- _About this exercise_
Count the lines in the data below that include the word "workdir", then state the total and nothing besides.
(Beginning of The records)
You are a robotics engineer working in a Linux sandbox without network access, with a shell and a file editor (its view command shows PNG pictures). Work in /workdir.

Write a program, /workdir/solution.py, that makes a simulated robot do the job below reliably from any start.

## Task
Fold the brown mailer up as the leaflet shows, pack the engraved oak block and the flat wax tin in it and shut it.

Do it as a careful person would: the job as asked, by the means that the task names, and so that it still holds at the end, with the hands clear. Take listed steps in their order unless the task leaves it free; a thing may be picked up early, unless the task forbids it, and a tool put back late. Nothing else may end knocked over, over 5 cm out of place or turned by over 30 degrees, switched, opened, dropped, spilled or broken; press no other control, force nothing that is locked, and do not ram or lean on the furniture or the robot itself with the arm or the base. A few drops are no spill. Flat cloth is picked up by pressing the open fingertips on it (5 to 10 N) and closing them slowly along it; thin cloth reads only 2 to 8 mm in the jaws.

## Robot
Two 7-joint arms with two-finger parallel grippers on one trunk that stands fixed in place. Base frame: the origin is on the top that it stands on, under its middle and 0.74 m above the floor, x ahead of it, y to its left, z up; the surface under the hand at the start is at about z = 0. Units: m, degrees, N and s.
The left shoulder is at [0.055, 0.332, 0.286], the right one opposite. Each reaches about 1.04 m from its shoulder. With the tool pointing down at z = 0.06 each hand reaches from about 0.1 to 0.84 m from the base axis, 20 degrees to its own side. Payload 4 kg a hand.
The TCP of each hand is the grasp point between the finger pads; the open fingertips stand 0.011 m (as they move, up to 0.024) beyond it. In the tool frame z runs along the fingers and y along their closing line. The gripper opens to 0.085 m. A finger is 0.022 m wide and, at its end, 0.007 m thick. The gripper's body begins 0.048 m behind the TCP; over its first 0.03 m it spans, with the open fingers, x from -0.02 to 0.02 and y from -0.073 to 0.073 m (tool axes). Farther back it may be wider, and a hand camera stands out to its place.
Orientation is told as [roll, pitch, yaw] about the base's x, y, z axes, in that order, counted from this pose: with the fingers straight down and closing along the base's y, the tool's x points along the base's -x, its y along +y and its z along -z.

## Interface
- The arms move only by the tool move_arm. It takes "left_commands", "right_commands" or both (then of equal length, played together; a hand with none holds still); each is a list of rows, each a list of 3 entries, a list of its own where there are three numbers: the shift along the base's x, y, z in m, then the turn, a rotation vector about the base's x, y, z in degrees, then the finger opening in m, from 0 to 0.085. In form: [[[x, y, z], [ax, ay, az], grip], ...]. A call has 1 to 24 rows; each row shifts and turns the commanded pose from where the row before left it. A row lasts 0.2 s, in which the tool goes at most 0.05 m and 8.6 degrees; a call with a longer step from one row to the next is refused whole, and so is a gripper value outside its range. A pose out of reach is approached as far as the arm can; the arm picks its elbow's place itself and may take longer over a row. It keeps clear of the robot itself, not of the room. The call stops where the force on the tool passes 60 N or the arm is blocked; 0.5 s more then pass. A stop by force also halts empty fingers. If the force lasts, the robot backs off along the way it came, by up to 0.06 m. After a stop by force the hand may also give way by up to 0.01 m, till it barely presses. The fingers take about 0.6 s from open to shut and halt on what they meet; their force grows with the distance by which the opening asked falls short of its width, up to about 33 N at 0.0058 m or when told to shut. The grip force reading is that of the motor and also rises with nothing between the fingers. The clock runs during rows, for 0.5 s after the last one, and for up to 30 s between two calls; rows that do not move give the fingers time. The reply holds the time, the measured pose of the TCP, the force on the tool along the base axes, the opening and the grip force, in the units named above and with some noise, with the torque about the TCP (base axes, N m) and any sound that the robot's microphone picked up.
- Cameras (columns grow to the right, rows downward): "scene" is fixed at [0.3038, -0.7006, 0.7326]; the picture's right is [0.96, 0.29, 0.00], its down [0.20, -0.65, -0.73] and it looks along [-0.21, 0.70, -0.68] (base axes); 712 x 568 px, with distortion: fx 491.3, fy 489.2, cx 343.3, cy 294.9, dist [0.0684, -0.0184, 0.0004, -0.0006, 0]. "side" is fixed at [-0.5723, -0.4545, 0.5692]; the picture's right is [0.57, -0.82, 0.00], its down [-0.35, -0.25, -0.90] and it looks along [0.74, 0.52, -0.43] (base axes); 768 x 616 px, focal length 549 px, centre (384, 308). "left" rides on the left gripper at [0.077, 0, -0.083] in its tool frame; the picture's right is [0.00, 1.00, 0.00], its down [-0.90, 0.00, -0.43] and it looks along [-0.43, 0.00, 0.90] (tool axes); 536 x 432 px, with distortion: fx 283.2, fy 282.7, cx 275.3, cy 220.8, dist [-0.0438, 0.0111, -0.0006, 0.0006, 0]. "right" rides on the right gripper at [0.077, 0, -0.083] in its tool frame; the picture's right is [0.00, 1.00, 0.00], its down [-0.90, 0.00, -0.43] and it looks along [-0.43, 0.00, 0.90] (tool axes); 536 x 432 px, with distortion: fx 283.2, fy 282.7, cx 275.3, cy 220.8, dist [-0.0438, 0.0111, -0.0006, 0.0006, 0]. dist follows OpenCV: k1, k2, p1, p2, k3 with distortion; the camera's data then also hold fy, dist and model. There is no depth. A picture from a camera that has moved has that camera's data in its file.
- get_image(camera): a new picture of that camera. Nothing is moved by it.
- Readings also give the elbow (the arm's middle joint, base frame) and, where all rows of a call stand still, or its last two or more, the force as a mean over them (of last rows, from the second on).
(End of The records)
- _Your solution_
2